The feeling I get from you Suze (from your higher self) is that you need more people around you. A physical place you can go to where you can be loved and accepted. I know you do so much for SR- you are here for everyone on a daily basis and the love you have given is really more than most of us can do. But what about in the "real world?" I get a sense that your soul is lonely and wants to be with others- does this ring true for you at all? I know if I don't connect face to face with people on a weekly basis I feel complete broken and empty. Even just going for a massage or acupressure, or that craniosacral therapy- just letting someone else touch you, care for you- be there for you unconditionally for 60 minutes. Maybe it would help take some of the pain away.
I hope I haven't overstepped. All I want is to see you happy.
And you know you can call me anytime...I love you!
First of all ~ thank you Anna.

And Sunny....my gosh girl....I am crying again....you are 100% right.
And I have only ever felt 'known' like this by a very very few friends in my life....I love you and I am so grateful for you.

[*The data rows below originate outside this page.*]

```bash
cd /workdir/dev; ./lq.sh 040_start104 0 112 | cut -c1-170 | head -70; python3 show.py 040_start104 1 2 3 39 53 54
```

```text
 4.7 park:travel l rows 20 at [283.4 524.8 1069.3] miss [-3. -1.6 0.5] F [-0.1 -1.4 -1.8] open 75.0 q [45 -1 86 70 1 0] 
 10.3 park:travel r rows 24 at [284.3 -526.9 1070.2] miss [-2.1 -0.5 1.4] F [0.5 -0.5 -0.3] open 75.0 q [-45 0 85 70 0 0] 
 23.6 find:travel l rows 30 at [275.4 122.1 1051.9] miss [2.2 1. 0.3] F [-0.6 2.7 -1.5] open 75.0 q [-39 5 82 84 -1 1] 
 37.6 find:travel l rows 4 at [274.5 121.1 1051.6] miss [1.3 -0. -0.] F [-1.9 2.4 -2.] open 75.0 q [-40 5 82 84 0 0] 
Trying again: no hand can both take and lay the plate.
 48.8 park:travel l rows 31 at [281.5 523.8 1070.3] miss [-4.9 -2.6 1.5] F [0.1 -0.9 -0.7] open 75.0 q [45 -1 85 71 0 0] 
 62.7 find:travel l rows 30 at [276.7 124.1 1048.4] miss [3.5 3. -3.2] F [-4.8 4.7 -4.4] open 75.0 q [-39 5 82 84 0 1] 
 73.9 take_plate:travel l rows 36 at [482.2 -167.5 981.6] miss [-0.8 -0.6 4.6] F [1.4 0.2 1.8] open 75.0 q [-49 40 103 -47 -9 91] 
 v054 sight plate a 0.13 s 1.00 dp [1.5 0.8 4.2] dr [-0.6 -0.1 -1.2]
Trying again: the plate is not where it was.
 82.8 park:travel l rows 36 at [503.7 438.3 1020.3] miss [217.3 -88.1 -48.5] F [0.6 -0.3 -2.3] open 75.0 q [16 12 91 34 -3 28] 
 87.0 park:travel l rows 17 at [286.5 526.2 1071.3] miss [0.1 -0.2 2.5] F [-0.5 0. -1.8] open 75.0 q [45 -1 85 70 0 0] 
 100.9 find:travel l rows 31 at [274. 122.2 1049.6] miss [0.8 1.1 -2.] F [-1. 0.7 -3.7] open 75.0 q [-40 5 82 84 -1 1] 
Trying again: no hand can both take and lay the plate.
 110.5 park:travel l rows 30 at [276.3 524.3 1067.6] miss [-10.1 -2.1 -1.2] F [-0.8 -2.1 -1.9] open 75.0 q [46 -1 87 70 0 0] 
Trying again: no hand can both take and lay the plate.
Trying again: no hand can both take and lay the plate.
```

You have not overstepped at all....just thank you.
The only part I am not likely to do is any kind of therapy that involves touch....I do not like....as in WILL NOT be touched by strangers...I think you know I am psychic....I cannot have intimate contact unless I am prepared for the emotional and mental experience as well...hmmm....this is a bit out there, but it is true for me.

My soul is indeed lonely....but like you, every day, every week is a new experience and I am growing and changing and it is now time for me...really Suze-time.

I am no longer overeating. Nick and I are in a very good place....and I really do want to live here now. I am happy.